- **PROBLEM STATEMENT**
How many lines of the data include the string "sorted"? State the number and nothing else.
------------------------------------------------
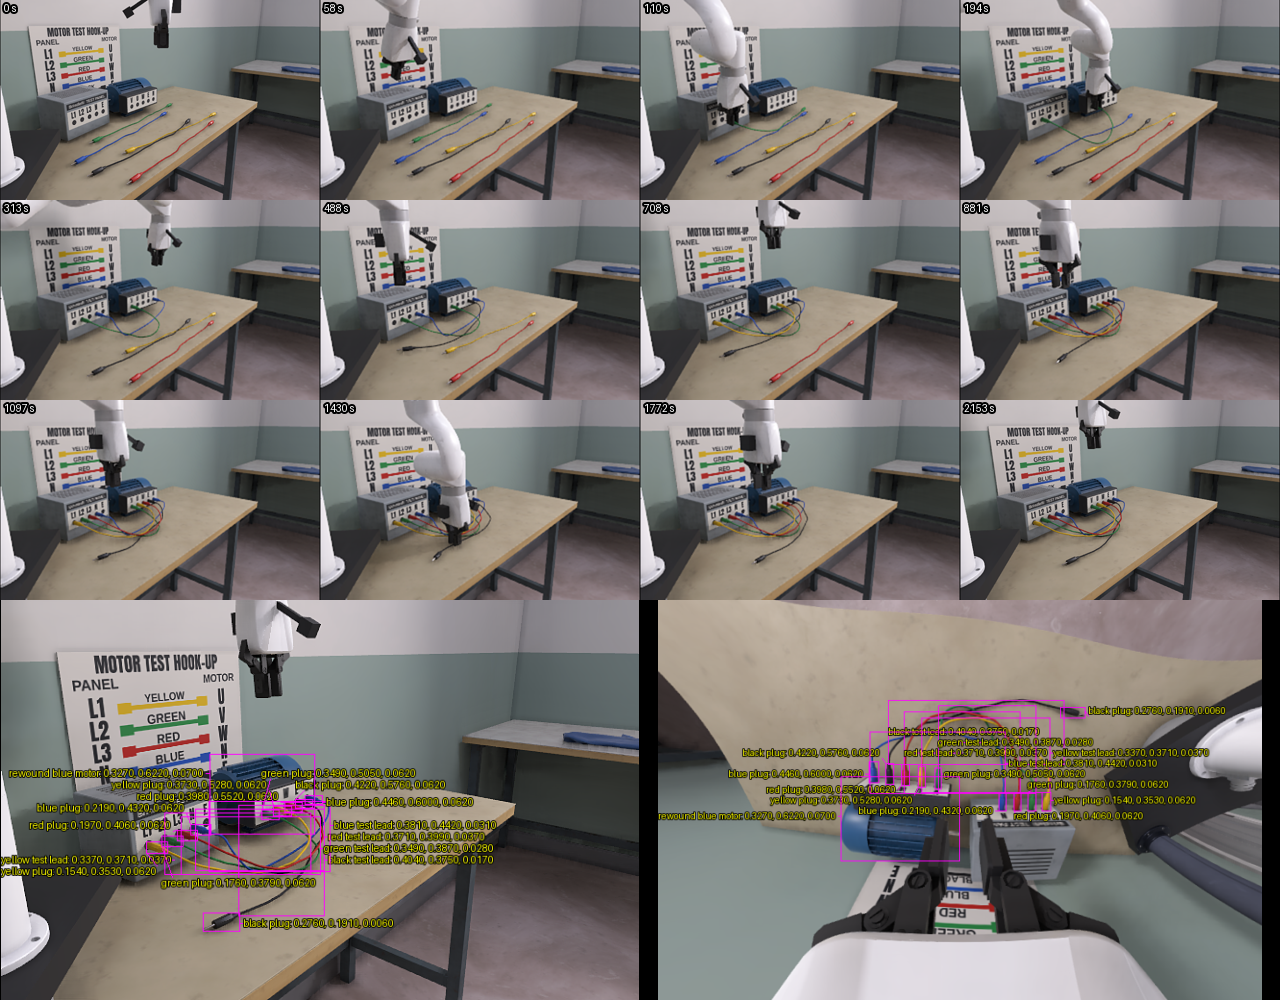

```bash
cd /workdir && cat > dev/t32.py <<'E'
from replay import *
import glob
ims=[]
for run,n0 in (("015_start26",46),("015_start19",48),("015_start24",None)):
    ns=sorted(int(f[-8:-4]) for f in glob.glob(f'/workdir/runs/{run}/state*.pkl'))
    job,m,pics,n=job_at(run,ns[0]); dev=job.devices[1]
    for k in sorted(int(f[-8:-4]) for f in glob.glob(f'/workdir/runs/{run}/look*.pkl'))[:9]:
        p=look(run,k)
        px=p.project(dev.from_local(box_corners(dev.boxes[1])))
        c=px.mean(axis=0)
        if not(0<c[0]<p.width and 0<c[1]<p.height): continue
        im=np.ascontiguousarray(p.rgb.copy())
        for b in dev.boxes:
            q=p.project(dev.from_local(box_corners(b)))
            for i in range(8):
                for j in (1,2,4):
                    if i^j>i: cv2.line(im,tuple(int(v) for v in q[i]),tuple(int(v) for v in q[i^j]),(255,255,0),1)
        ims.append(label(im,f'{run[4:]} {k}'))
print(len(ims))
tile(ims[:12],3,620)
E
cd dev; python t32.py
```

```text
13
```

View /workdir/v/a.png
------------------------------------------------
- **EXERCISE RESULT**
2